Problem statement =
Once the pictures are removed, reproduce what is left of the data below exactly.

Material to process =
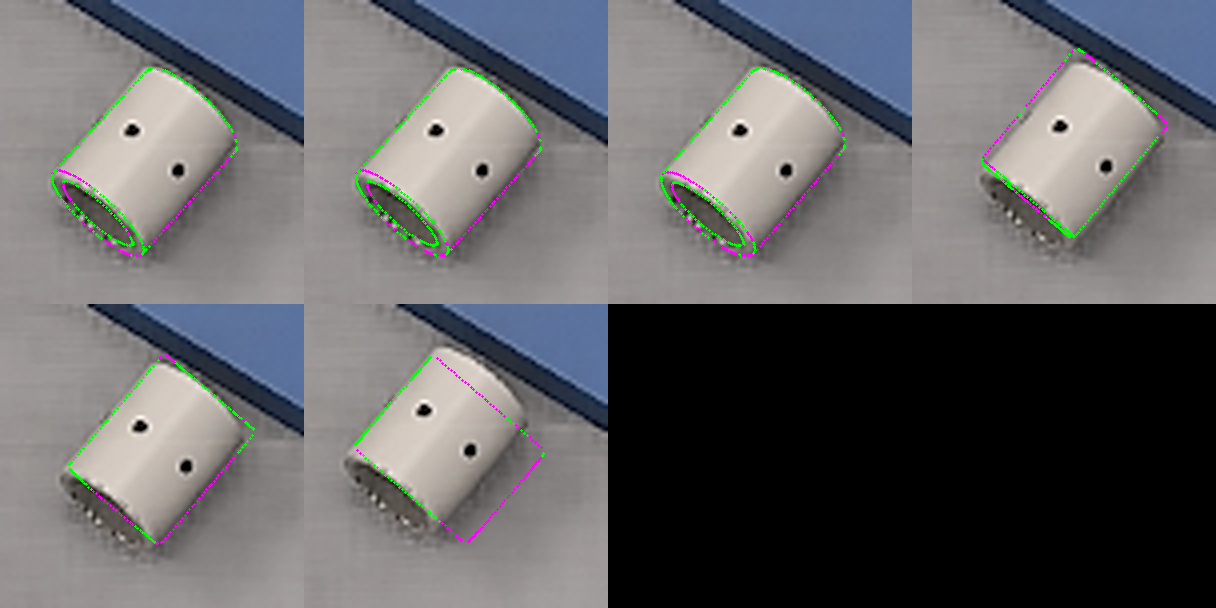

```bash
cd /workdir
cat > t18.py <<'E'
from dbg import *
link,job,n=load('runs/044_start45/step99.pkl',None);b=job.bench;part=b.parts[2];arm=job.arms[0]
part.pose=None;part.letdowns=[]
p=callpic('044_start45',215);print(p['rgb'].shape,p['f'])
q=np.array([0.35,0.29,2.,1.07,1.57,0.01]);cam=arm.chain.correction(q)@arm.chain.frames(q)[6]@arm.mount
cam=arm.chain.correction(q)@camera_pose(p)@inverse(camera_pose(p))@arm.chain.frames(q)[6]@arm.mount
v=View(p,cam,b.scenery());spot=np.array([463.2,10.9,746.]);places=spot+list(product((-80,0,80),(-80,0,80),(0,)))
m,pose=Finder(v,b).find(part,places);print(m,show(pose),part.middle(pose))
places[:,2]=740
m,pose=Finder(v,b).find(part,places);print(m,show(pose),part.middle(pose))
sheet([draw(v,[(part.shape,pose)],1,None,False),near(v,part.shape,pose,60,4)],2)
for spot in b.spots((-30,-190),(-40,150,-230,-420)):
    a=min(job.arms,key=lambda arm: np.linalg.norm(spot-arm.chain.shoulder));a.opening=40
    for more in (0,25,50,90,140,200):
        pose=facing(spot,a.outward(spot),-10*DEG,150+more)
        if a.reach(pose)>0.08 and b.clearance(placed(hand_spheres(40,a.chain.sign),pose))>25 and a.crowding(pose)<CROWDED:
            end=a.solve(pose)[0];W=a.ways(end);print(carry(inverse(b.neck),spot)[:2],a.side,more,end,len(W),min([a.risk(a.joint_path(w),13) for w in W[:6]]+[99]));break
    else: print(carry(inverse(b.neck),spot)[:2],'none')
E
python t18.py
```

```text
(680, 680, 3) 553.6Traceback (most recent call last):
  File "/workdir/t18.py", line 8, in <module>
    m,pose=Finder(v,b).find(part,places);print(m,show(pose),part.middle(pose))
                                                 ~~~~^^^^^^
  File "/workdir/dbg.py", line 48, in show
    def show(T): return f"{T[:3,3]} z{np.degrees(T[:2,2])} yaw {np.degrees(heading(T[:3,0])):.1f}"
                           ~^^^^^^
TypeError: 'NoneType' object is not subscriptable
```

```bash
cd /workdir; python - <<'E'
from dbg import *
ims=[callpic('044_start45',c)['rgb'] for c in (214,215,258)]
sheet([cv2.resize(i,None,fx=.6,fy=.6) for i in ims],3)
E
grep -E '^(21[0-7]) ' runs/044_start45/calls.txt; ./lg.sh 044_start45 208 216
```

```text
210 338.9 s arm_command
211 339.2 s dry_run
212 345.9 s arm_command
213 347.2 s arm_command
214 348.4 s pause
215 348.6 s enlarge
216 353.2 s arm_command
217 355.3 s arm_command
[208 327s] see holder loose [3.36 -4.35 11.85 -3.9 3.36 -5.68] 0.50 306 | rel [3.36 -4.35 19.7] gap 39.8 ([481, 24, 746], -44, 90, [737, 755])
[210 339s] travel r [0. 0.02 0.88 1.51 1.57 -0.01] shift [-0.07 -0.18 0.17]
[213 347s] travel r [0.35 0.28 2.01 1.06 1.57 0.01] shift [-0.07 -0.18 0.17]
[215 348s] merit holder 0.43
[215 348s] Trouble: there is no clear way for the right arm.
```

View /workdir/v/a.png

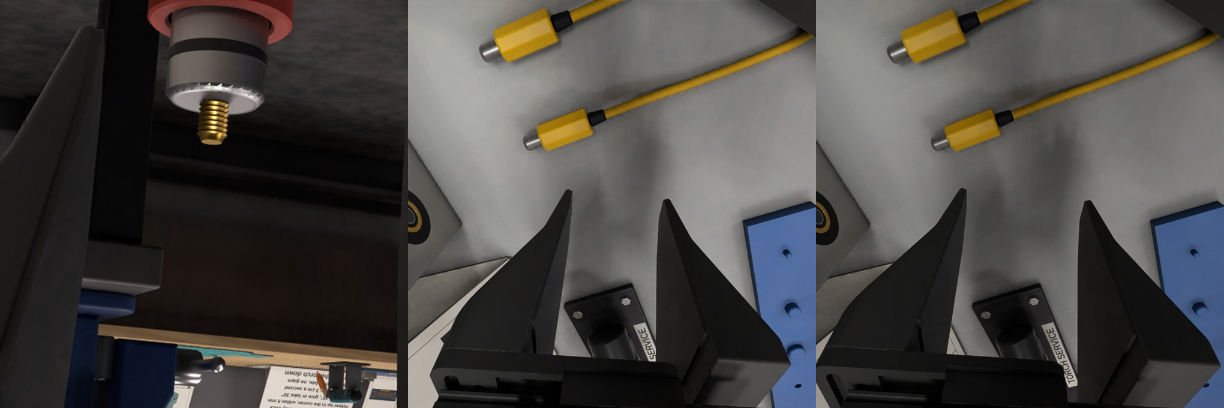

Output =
```bash
cd /workdir
cat > t18.py <<'E'
from dbg import *
link,job,n=load('runs/044_start45/step99.pkl',None);b=job.bench;part=b.parts[2];arm=job.arms[0]
part.pose=None;part.letdowns=[]
p=callpic('044_start45',215);print(p['rgb'].shape,p['f'])
q=np.array([0.35,0.29,2.,1.07,1.57,0.01]);cam=arm.chain.correction(q)@arm.chain.frames(q)[6]@arm.mount
cam=arm.chain.correction(q)@camera_pose(p)@inverse(camera_pose(p))@arm.chain.frames(q)[6]@arm.mount
v=View(p,cam,b.scenery());spot=np.array([463.2,10.9,746.]);places=spot+list(product((-80,0,80),(-80,0,80),(0,)))
m,pose=Finder(v,b).find(part,places);print(m,show(pose),part.middle(pose))
places[:,2]=740
m,pose=Finder(v,b).find(part,places);print(m,show(pose),part.middle(pose))
sheet([draw(v,[(part.shape,pose)],1,None,False),near(v,part.shape,pose,60,4)],2)
for spot in b.spots((-30,-190),(-40,150,-230,-420)):
    a=min(job.arms,key=lambda arm: np.linalg.norm(spot-arm.chain.shoulder));a.opening=40
    for more in (0,25,50,90,140,200):
        pose=facing(spot,a.outward(spot),-10*DEG,150+more)
        if a.reach(pose)>0.08 and b.clearance(placed(hand_spheres(40,a.chain.sign),pose))>25 and a.crowding(pose)<CROWDED:
            end=a.solve(pose)[0];W=a.ways(end);print(carry(inverse(b.neck),spot)[:2],a.side,more,end,len(W),min([a.risk(a.joint_path(w),13) for w in W[:6]]+[99]));break
    else: print(carry(inverse(b.neck),spot)[:2],'none')
E
python t18.py
```

```text
(680, 680, 3) 553.6Traceback (most recent call last):
  File "/workdir/t18.py", line 8, in <module>
    m,pose=Finder(v,b).find(part,places);print(m,show(pose),part.middle(pose))
                                                 ~~~~^^^^^^
  File "/workdir/dbg.py", line 48, in show
    def show(T): return f"{T[:3,3]} z{np.degrees(T[:2,2])} yaw {np.degrees(heading(T[:3,0])):.1f}"
                           ~^^^^^^
TypeError: 'NoneType' object is not subscriptable
```

```bash
cd /workdir; python - <<'E'
from dbg import *
ims=[callpic('044_start45',c)['rgb'] for c in (214,215,258)]
sheet([cv2.resize(i,None,fx=.6,fy=.6) for i in ims],3)
E
grep -E '^(21[0-7]) ' runs/044_start45/calls.txt; ./lg.sh 044_start45 208 216
```

```text
210 338.9 s arm_command
211 339.2 s dry_run
212 345.9 s arm_command
213 347.2 s arm_command
214 348.4 s pause
215 348.6 s enlarge
216 353.2 s arm_command
217 355.3 s arm_command
[208 327s] see holder loose [3.36 -4.35 11.85 -3.9 3.36 -5.68] 0.50 306 | rel [3.36 -4.35 19.7] gap 39.8 ([481, 24, 746], -44, 90, [737, 755])
[210 339s] travel r [0. 0.02 0.88 1.51 1.57 -0.01] shift [-0.07 -0.18 0.17]
[213 347s] travel r [0.35 0.28 2.01 1.06 1.57 0.01] shift [-0.07 -0.18 0.17]
[215 348s] merit holder 0.43
[215 348s] Trouble: there is no clear way for the right arm.
```

View /workdir/v/a.png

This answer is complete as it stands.